Изменить стиль страницы

А теперь, когда она будет одна — не в его свирепом присутствии, — они будут чувствовать себя свободнее, чтобы атаковать ее.

Несколько отелей смотрелись в воду «убежища от тайфунов». Хотя ей была ненавистна сама мысль о том, чтобы выйти наружу, она все же решила позавтракать в отеле «Эксельсиор», откуда открывался самый лучший вид, особенно в новогоднее утро. Судя по помятым лицам за столиками вокруг, она была одной из немногих, кого не мучило сегодня похмелье.

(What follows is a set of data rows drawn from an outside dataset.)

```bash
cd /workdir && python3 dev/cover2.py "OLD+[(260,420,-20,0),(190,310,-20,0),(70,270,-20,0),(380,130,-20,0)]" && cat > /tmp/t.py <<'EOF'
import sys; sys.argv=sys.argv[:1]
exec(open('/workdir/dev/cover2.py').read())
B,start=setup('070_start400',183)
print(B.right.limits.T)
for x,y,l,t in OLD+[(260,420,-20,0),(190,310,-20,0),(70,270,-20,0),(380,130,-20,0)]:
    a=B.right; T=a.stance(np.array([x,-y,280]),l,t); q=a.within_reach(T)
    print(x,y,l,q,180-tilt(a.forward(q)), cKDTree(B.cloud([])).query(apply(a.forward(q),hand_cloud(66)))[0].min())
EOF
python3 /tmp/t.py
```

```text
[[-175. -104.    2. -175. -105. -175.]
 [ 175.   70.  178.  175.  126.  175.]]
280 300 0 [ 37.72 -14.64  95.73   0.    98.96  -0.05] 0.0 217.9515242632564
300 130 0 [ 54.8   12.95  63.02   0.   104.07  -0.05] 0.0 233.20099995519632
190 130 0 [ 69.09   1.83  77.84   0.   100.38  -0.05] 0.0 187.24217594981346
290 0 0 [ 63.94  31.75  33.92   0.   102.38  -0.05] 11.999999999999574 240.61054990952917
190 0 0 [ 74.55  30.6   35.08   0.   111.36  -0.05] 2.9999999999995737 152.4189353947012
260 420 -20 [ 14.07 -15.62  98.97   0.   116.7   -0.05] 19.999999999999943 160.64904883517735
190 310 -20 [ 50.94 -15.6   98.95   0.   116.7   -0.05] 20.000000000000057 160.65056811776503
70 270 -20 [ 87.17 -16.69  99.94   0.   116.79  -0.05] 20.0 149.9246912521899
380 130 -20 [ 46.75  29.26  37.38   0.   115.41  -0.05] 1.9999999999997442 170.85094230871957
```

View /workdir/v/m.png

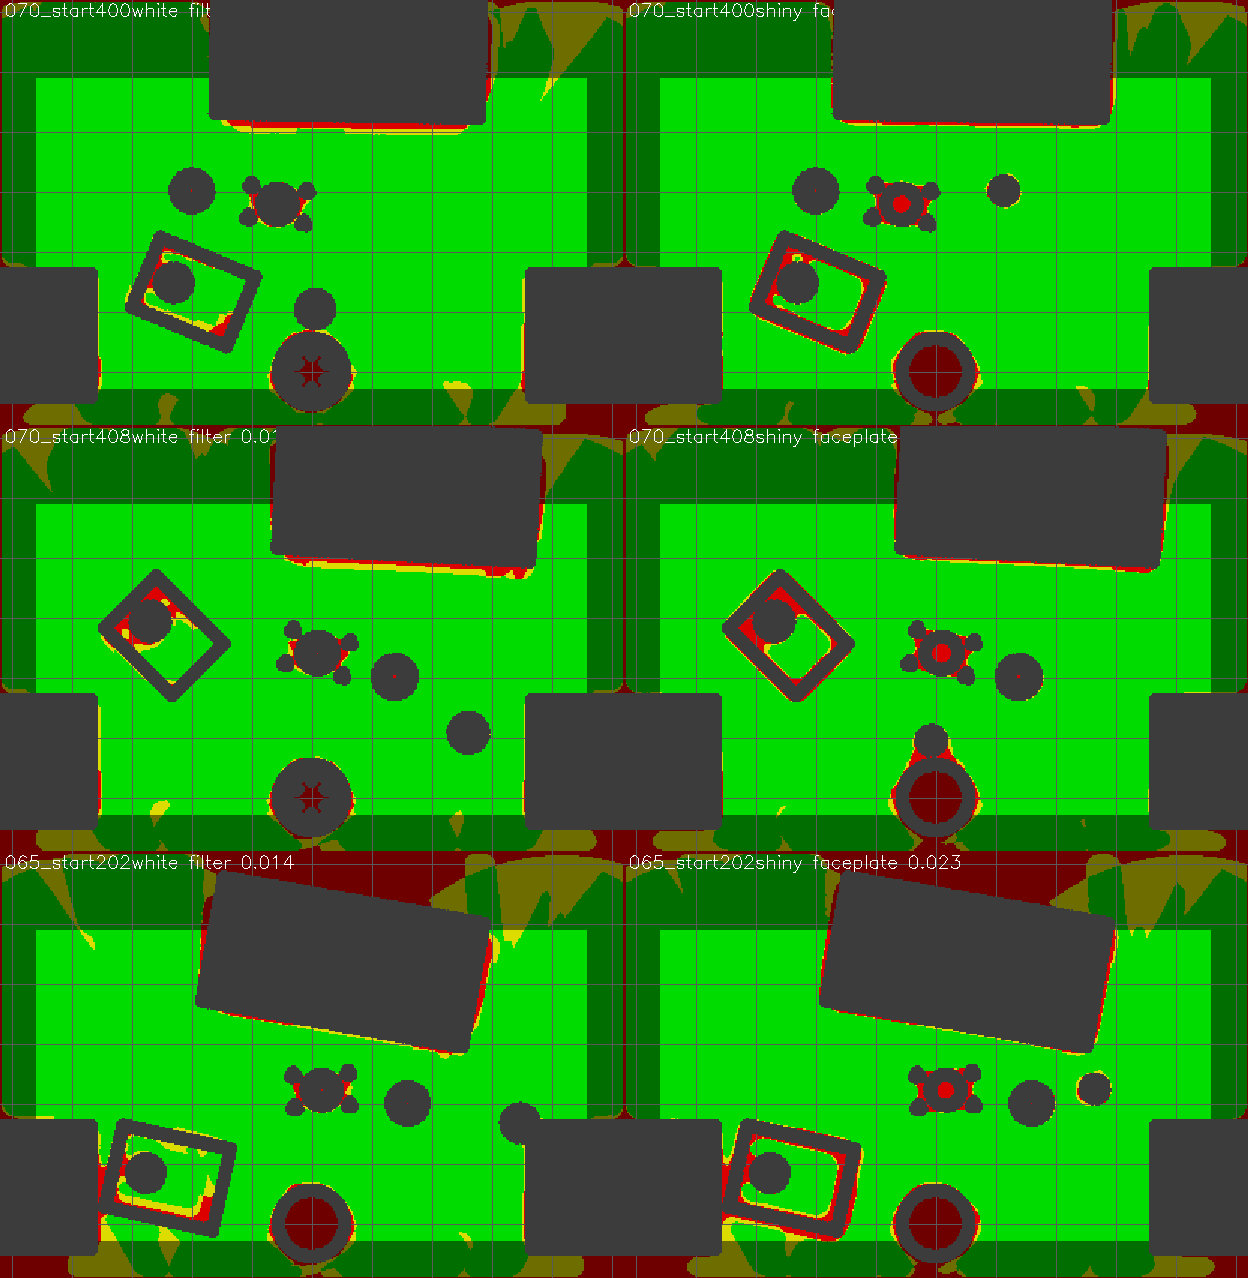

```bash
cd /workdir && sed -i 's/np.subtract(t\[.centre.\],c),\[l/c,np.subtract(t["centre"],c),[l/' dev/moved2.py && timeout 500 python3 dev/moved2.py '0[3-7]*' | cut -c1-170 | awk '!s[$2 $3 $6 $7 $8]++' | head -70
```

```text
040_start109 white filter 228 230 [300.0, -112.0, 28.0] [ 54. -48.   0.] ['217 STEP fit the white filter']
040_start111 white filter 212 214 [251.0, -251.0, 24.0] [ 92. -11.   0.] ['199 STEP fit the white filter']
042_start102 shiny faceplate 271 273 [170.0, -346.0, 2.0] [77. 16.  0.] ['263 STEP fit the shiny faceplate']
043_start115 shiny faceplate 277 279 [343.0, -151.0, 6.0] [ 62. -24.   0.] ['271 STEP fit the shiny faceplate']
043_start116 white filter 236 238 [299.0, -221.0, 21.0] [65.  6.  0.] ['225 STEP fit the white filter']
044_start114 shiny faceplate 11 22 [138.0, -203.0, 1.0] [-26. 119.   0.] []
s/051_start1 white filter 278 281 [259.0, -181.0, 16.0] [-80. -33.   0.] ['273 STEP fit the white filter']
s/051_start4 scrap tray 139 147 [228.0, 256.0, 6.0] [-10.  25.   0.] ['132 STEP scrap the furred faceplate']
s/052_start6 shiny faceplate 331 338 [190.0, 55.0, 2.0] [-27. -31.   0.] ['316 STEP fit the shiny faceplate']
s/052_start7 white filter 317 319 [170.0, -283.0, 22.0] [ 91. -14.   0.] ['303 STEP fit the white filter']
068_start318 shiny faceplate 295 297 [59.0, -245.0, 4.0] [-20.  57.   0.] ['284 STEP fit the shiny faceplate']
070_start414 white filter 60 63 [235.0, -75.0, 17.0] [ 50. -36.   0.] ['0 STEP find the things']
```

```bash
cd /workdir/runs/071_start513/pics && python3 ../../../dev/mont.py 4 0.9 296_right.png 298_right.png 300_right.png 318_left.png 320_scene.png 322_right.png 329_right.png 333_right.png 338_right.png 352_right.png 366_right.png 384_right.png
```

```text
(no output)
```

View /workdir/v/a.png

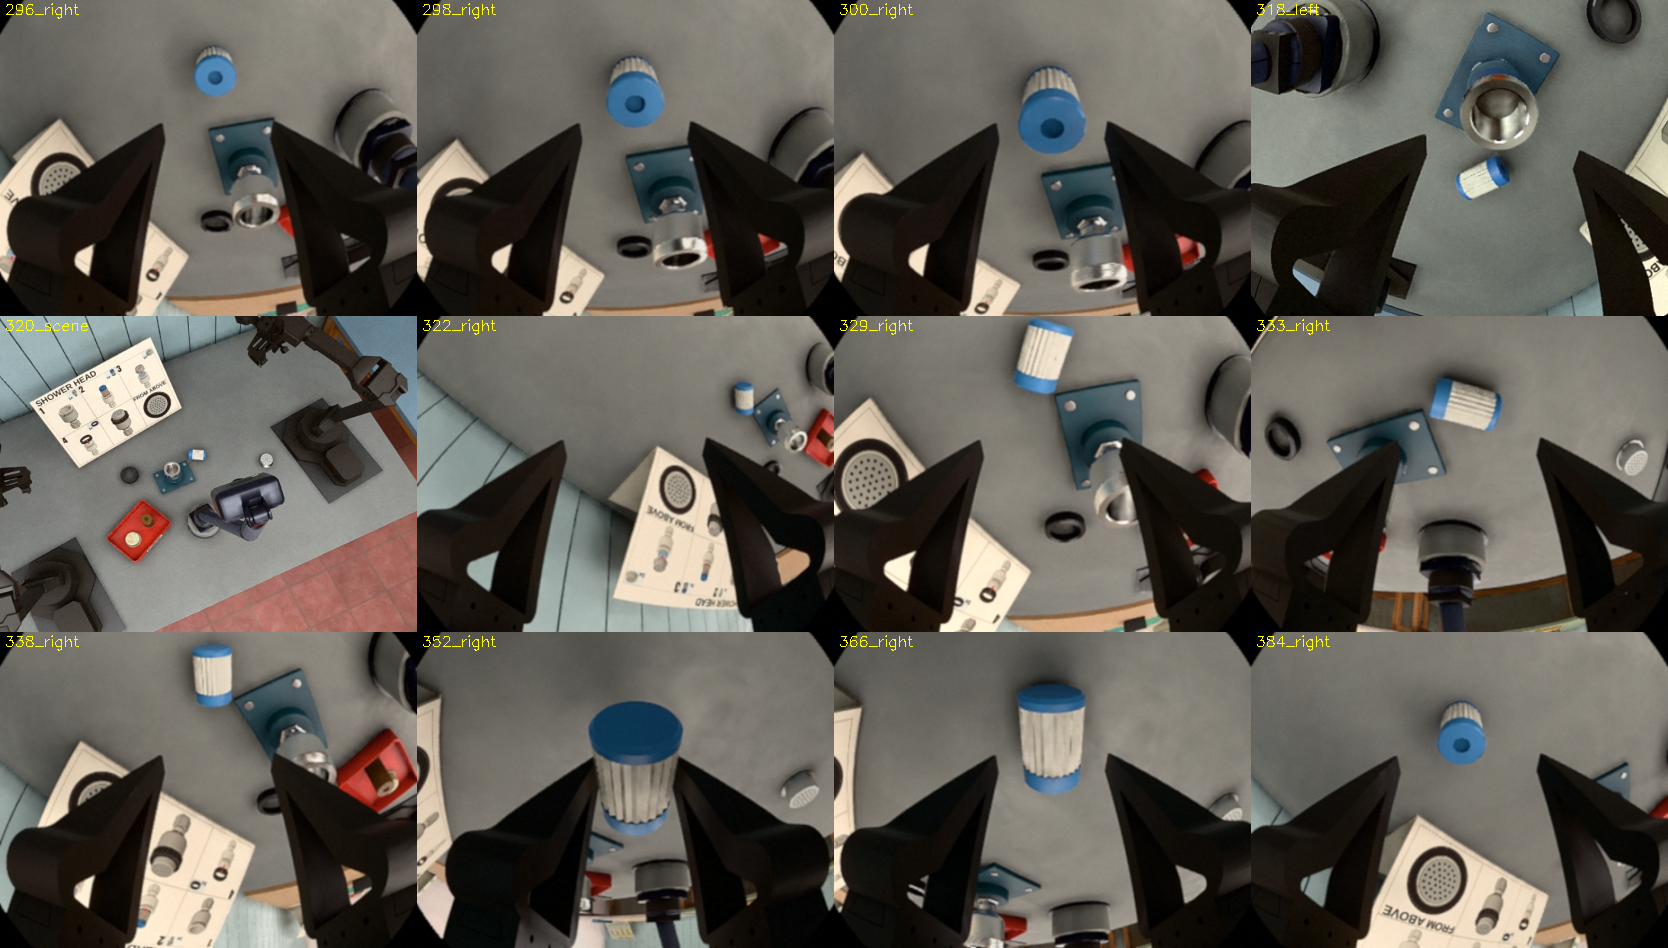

Она сидела в одиночестве, выпивая бесчисленные чашки зеленого чая, и неотрывно смотрела на пятнышко воды в «убежище от тайфунов», где раньше стояла на якоре «Мандалай», и снова высчитывала и пересчитывала время, когда Дункан должен вернуться в Козвэй Бэй. Она поклялась себе, что не будет беспокоиться до четырех часов. Четыре часа промелькнули — ни малейших признаков его яхты. Полпятого. Пять. Темнота вползла с востока и севера, где горы Китая обрывались около моря и неба.

Как раз перед тем, как упала полная темнота и было еще достаточно светло, чтобы читать, она заметила, что морская полиция вела спасательные работы — массивный вертолет пролетел над «убежищем от тайфунов», Она высунулась из окна и увидела, что он полетел дальше к посадочной площадке у старого причала. Минутой позже стало совсем темно.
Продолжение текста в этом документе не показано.